Uma Loira Por Um Milhão



O carnaval de 2005 foi trash como todo carnaval deveria ser ou é. Fui a um lugar absurdo, no meio do nada, com uma cantora de um quê trágico tal qual a Cherry de Bus Stop. Entre uma marchinha e outra, dava alguns chutes para colocar a iluminação capenga no seu lugar. Animadíssima em sua minúscula roupa de oncinha, como se aquele palco côncavo, ameaçando cair a cada pulinho seu, fosse o mais glamuroso de Las Vegas. Ou se ria ou chorava por toda pobreza humana. A certa altura da noite, ouvi de uma senhora, daquelas de fala grossa, camisa dobrada na altura do cotovelo e cabelo repicado: ”Que pena que hoje ela tá cantando sambas. Bom mesmo é quando canta Madonna. Mostra até os peitos...” E não seria eu mesmo se, após alguns graus etílicos acima da sociedade, não ficasse munido daquela piedade de quem vai a partir dali salvar o planeta e aproveitasse o intervalo para ir cumprimentar a “cantora” pelo maravilhoso show e, claro, avisar que não arredaria o pé dali se não a ouvisse cantar Madonna. E foi constrangedora a honra de, perante tão ilustre platéia que acabara de se esbaldar com “encaixa, encaixa, encaixa, remexe e agacha”, ter La Isla Bonita dedicada só pra mim!

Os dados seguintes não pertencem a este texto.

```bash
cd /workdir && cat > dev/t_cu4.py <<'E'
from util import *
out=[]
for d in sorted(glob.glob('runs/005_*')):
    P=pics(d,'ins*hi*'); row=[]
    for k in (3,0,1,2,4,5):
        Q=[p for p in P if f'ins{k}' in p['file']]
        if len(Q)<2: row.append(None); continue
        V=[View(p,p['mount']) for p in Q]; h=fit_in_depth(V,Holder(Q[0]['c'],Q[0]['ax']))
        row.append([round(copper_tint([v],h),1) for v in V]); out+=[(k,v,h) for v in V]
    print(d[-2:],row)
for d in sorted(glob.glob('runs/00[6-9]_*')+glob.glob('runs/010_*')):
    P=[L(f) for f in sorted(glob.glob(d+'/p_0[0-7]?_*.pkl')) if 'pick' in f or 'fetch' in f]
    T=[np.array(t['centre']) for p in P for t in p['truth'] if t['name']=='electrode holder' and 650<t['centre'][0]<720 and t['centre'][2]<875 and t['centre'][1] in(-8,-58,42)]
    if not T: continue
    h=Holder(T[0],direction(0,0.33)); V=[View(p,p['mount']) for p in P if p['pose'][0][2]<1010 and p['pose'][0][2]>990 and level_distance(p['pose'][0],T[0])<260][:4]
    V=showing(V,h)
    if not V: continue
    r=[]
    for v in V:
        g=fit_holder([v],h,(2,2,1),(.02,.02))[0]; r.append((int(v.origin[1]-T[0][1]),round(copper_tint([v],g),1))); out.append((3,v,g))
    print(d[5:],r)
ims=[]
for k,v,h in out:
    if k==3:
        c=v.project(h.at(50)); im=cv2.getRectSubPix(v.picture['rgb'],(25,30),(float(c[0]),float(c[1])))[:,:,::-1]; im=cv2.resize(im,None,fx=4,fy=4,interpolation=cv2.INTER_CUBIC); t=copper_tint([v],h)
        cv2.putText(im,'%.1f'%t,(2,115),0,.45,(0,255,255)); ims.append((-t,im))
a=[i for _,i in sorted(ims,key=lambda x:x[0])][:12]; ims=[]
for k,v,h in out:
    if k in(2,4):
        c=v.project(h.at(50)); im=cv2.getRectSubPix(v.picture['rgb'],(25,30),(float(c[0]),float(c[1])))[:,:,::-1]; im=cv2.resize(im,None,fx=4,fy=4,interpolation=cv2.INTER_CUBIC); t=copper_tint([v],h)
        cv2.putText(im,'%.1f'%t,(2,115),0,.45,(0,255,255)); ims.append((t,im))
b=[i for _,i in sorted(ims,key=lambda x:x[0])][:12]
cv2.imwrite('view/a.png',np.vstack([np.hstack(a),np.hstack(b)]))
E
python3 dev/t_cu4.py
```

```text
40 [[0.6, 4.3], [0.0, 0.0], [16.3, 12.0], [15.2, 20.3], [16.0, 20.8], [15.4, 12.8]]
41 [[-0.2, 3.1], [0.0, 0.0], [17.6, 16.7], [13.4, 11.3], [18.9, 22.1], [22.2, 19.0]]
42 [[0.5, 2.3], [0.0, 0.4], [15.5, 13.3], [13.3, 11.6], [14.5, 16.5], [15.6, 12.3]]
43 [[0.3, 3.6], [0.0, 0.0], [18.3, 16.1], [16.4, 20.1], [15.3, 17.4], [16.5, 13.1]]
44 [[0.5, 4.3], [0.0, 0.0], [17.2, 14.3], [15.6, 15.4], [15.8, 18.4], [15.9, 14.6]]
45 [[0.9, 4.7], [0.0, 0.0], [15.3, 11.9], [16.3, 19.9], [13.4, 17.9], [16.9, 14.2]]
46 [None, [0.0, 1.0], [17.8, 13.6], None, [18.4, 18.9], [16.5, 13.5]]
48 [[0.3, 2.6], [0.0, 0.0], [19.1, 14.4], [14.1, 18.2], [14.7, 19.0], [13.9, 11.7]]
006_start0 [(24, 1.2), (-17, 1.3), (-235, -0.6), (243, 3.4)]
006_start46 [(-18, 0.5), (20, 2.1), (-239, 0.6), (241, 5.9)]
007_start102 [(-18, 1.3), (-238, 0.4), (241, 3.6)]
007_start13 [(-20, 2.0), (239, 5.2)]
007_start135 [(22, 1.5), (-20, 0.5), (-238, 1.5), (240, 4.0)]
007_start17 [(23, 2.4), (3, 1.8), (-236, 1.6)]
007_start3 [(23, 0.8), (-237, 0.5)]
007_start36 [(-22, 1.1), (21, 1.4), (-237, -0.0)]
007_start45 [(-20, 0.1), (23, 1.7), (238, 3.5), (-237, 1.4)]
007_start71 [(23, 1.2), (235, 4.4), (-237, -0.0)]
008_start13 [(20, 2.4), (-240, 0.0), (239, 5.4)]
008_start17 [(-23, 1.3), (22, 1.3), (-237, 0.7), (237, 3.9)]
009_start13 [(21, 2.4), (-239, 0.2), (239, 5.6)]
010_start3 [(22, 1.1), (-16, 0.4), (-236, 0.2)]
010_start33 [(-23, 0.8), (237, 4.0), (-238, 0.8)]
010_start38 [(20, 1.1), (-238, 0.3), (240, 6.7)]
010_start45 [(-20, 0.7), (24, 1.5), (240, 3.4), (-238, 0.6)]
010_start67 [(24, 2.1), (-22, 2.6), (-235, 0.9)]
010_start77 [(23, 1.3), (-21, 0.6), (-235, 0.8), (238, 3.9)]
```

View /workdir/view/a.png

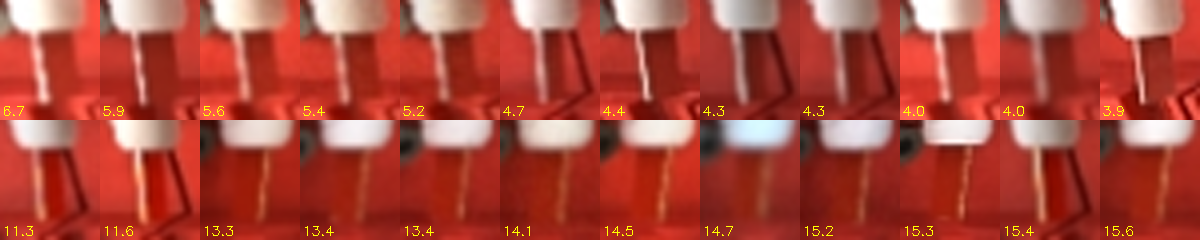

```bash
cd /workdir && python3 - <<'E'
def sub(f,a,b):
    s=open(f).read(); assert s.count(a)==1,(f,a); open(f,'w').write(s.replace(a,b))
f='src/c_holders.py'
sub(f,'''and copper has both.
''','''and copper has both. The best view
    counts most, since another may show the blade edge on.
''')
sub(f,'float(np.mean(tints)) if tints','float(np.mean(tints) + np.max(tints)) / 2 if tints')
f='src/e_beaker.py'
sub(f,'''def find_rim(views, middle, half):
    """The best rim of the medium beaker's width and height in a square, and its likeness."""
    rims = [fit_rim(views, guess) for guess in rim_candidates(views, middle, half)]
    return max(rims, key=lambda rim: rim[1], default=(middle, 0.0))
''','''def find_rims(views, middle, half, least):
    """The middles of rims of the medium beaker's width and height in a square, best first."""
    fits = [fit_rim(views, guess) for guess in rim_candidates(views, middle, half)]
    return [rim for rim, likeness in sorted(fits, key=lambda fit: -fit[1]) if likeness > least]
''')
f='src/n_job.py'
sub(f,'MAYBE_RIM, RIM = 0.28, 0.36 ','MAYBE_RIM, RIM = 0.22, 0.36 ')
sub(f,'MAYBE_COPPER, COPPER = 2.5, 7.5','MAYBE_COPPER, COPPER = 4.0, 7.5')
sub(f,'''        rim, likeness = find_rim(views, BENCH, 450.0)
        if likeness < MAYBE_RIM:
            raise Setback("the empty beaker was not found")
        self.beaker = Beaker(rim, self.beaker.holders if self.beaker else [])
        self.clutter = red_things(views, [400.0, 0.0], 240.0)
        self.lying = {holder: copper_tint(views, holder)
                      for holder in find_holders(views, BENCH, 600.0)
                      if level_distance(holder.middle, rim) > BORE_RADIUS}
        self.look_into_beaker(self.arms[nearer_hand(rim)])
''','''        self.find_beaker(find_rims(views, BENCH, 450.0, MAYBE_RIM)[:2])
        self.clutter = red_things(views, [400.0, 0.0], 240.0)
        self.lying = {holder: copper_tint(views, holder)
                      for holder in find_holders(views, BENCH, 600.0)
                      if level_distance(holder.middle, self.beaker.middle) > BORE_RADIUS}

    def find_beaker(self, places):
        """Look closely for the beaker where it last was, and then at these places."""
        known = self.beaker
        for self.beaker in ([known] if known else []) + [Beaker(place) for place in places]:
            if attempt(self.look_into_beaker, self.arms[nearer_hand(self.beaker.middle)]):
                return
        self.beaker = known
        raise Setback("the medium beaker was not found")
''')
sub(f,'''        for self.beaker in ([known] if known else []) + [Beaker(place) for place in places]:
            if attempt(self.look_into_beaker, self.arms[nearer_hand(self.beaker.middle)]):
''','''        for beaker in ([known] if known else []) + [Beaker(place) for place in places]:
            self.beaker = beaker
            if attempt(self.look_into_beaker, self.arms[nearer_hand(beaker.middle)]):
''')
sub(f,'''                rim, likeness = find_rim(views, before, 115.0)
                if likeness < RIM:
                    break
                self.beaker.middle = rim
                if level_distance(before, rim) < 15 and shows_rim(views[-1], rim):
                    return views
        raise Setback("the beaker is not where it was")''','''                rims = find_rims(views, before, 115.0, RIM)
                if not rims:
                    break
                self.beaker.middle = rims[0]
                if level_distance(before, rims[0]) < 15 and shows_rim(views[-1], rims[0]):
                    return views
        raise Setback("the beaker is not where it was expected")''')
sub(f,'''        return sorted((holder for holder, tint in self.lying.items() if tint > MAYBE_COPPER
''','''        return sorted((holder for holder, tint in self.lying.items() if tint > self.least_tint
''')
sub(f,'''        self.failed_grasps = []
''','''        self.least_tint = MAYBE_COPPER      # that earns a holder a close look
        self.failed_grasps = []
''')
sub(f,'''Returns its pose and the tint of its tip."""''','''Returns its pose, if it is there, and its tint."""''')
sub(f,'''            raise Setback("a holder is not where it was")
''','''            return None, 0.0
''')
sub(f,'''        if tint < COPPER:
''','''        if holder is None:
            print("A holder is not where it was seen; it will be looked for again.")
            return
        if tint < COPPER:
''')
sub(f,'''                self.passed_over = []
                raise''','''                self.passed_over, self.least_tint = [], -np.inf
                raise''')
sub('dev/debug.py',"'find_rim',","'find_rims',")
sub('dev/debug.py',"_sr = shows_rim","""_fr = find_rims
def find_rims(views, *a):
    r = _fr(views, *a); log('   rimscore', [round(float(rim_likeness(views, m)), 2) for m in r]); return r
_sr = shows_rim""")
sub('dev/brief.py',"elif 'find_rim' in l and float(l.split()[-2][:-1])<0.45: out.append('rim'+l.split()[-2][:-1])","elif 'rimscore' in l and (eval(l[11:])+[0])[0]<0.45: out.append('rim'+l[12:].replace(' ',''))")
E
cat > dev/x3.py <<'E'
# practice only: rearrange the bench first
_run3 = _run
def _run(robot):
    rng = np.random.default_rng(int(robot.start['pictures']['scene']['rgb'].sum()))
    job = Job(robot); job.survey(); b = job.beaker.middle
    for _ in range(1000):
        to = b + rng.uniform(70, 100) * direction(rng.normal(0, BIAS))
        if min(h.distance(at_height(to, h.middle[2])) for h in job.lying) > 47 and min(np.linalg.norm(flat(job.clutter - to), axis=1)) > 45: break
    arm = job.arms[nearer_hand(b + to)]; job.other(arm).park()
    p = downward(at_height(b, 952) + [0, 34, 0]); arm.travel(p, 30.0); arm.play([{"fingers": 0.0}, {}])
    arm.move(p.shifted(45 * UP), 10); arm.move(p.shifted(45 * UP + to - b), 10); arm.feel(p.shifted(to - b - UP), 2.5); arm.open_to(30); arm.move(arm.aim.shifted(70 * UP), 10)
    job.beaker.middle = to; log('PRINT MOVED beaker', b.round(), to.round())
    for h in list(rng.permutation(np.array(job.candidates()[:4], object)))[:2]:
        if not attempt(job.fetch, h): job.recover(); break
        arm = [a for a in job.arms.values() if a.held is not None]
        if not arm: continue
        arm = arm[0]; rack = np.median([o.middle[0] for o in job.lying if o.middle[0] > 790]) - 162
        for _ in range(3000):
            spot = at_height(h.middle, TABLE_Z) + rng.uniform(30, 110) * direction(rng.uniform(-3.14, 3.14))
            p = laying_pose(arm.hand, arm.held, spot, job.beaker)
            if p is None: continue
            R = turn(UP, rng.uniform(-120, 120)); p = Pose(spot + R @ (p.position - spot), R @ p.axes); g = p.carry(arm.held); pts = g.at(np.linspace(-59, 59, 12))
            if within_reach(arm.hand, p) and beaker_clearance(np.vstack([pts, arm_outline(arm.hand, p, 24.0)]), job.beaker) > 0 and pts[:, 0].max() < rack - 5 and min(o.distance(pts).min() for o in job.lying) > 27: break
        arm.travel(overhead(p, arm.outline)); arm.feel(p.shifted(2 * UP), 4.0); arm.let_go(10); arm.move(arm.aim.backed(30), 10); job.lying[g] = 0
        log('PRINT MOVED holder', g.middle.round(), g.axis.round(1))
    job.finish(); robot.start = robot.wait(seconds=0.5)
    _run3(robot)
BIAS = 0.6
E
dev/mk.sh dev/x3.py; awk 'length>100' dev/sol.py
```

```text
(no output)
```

[Ouvindo: Danny Elfman – Augustus Gloop Song]

segunda-feira, 6 de fevereiro de 2006

A Morte e a Donzela



Já me choquei menos com a associação da beleza com a mais sóbria burrice feminina. Claro que inteligência é relativíssima, e me parece ser uma questão de valores. Não se perdoa, claro, um universitário que não consiga ler e entender um texto simples, e não são poucos. Ou aquele nerd que teve sua cueca puxada até o pescoço nos intervalos do ensino básico e, ao entrar na faculdade, adere entusiasticamente ao uso da maconha para tentar se tornar menos imbecil. Liberem a maconha e passarão a dar a bunda! Se ainda não o fazem, of course. Mas eles não me irritam mais que a mocinha possuidora de ancas de matrona e está certa que isso já lhe basta para se dar bem na vida. Fico com as marafonas da esquina, mais autênticas no uso financeiro dos seus atributos. A burrice masculina aparenta ser mais camuflada, até por meio de sobrevivência social. São eles que arquetipicamente irão prover o sustento da família, enquanto a finada beldade terá que lavar, passar, amamentar e, sonhando com seu passado glorioso de ex-quase-rainha da uva, esperar o papaizinho chegar em casa, cheirosinha. Aqui ainda é assim... Tinha um conhecido que se encantava com o gênero e tascou-me, como bofetada, quando indaguei como podia travar um mínimo diálogo: "Pra discutir o novo filme do Almodóvar, tenho amigos como você". Estamos chegando já já à década de 50!